Tyner not only bellows and blusters where Hooker tersely snaps out his reportage, but he gives the lyric a few key tweaks. Where Hooker sings ‘There ain’t a thing I could do’, Tyner replaces the line with,_ ‘There ain’t a thing they can do’_. Hooker is concerned about the safety of his city and his community (not to mention his own home and family), whereas the 5 just wanted to see shit burn down. Tyner also amends Hooker’s ‘snipers’ reference to ‘Black Panther snipers’: more rhetorical revolutionary romanticism than an assertion based on any evidence. Maybe it did, after all, depend on who you were, where you were… and what you wanted.

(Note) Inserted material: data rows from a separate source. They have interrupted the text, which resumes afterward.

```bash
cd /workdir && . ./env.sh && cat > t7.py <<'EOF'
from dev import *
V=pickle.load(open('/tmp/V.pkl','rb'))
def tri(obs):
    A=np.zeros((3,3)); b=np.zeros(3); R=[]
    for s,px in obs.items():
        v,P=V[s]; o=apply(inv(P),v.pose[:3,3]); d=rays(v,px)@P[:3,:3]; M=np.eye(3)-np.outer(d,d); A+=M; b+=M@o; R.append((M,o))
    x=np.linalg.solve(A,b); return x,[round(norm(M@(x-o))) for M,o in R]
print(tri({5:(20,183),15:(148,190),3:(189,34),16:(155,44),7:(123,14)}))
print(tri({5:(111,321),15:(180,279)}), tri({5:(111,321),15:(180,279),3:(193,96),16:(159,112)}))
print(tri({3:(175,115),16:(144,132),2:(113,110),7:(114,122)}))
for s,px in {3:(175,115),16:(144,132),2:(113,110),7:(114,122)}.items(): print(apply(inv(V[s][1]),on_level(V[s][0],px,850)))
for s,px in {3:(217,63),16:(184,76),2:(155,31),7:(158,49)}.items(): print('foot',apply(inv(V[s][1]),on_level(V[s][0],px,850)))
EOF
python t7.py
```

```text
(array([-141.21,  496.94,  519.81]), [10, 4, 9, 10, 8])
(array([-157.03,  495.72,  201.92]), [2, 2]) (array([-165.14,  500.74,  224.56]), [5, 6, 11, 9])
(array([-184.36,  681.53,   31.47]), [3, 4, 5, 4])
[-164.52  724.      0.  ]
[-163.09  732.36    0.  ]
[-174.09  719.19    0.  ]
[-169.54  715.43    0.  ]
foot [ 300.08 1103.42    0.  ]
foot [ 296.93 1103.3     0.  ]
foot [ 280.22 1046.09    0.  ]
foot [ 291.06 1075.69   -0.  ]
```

So who wins? Well, if you like your blues pumped-up, cranked-up, steamed-up and Marshall-stacked-up, then the MC5 take the biscuit. Their version is a masterpiece of high-intensity, high-pressure blues-rock which – literally and metaphorically, if not politically – was coming from the same place Mr Hooker was, the 5 having been exposed to the same cataclysmic events as he was.

However, if you want a first-hand report of a major event from one of the 20th century’s greatest bluesmen, served up in a few crisp, laconic verses and decorated by a fine visiting guitarist, the Boogie Man nails it. Takin’ it easy… but takin’ it.